Now his exit puts Harris firmly in the frame, the picture is becoming more balanced. Even though Trump remains clear favorite, his 70%-plus probability this time last week following the failed attempt on his life has been pared back to 60% – even if much of that had happened by Friday.
PredictIt betting site puts Harris on about 40% – even though she has not yet got the formal nomination and hasn’t campaigned for the role yet. If she does get the nod, there will also be much attention on her choice of running mate.
One possible market twist is that futures markets’ near certainty that the Federal Reserve will deliver its first interest rate cut in September just before the election may wobble a bit if it’s a tighter election race than assumed over the past couple of weeks.
Even though the Fed insists it pays no heed to the electoral calendar or political process in deciding monetary policy, some felt the optics of a pre-election rate cut were less awkward in the light of Trump’s seemingly unassailable odds of winning. That calculation might just change at the margin now.

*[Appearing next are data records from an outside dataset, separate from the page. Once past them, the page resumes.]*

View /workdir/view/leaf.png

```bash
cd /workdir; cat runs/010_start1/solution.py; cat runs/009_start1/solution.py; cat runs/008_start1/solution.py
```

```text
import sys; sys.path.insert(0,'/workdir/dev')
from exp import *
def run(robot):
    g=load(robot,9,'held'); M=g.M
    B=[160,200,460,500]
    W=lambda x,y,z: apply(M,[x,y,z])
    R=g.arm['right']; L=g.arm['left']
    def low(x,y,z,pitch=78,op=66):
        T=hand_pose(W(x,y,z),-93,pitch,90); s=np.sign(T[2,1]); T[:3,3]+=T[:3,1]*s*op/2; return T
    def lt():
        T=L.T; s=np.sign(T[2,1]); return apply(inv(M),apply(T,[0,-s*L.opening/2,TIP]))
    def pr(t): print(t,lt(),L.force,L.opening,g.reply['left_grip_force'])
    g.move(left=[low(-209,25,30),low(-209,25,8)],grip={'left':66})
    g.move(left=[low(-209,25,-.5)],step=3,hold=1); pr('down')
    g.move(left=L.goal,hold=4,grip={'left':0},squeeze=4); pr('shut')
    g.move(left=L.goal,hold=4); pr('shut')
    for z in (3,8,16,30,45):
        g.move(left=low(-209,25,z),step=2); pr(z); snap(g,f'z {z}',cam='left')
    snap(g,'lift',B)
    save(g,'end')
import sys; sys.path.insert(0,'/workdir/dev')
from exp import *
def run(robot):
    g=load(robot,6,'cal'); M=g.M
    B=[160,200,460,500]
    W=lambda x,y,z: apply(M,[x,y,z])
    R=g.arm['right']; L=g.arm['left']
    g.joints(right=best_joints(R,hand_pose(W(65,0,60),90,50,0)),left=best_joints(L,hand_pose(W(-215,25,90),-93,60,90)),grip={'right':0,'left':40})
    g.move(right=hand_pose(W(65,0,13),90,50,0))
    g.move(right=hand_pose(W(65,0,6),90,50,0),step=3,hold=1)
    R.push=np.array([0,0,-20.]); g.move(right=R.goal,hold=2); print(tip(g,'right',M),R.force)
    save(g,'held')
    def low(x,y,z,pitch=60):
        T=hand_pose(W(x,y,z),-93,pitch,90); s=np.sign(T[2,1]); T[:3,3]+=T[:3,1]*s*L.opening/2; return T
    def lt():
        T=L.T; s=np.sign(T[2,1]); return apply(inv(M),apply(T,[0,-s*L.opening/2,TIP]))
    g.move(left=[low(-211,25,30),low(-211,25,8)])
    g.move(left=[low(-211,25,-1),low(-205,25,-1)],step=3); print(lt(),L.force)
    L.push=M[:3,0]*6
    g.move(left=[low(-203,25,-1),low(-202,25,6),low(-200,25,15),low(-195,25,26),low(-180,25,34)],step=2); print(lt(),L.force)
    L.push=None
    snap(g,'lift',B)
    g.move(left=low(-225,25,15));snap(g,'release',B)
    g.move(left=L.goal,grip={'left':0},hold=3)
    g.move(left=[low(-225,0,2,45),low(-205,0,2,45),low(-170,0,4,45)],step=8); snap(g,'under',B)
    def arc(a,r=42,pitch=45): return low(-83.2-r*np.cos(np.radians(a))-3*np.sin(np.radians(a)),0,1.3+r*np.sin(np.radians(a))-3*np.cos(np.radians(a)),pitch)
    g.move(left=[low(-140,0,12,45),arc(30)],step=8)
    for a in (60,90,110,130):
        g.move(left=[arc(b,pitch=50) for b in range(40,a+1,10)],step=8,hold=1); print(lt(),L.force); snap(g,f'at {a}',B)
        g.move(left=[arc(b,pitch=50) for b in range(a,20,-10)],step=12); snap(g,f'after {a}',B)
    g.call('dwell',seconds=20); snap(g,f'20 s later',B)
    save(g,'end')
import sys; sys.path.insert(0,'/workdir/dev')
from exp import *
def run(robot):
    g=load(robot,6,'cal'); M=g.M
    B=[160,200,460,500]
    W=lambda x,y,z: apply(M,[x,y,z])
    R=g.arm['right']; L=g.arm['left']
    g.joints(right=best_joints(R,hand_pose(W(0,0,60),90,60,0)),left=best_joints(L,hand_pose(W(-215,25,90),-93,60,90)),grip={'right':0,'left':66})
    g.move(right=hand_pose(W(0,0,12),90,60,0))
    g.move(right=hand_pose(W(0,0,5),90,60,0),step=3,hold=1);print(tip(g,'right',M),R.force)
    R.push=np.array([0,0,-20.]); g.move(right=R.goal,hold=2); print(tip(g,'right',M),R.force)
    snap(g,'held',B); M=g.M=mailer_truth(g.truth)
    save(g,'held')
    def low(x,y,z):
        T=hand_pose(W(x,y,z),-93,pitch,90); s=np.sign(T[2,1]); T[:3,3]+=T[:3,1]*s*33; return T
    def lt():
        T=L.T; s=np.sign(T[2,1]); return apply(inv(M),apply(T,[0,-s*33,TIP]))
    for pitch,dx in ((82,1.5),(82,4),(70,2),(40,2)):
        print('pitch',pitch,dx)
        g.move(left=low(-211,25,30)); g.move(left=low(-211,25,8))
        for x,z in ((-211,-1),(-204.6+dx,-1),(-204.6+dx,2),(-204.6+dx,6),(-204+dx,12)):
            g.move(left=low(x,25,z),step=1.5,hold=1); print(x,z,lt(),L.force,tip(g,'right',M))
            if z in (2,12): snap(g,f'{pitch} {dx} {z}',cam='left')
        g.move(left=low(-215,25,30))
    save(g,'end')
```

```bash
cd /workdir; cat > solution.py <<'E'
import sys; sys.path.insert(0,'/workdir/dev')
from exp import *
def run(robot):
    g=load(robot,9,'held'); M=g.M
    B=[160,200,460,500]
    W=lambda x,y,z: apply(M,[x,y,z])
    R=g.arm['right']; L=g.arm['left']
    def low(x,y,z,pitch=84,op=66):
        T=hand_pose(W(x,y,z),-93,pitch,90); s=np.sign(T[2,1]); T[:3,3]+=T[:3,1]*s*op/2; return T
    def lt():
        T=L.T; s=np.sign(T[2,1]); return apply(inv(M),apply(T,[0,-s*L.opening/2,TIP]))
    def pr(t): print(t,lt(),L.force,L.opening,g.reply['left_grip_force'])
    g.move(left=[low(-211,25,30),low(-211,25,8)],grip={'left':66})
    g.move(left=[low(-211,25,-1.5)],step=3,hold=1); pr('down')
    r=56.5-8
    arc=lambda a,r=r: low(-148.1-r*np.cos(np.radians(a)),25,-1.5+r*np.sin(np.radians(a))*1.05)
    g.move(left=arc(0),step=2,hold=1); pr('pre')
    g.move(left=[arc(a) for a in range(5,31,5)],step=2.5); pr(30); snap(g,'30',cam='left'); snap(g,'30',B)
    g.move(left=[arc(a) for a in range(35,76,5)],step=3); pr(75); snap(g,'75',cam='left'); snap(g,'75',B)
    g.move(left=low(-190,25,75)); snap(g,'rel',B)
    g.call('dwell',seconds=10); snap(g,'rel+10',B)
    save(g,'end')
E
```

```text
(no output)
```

Otherwise, markets have another busy calendar ahead this week.
Aside from the big earnings releases, the release of the Fed-favored PCE inflation gauge for June on Friday will be a focus. Also, flash business surveys for July are due from around the world and there’s another heavy schedule of Treasury sales.
In Europe, bank earnings are a feature of the week. Wednesday sees Germany’s Deutsche Bank, Britain’s Lloyds, BNP Paribas in France, Spain’s Santander and Italy’s UniCredit all report.
Back on Wall Street, Nvidia rose 1.3% after Reuters reported the AI chip leader is working on a version of its new flagship AI chips for the China market that would be compatible with current U.S. export controls.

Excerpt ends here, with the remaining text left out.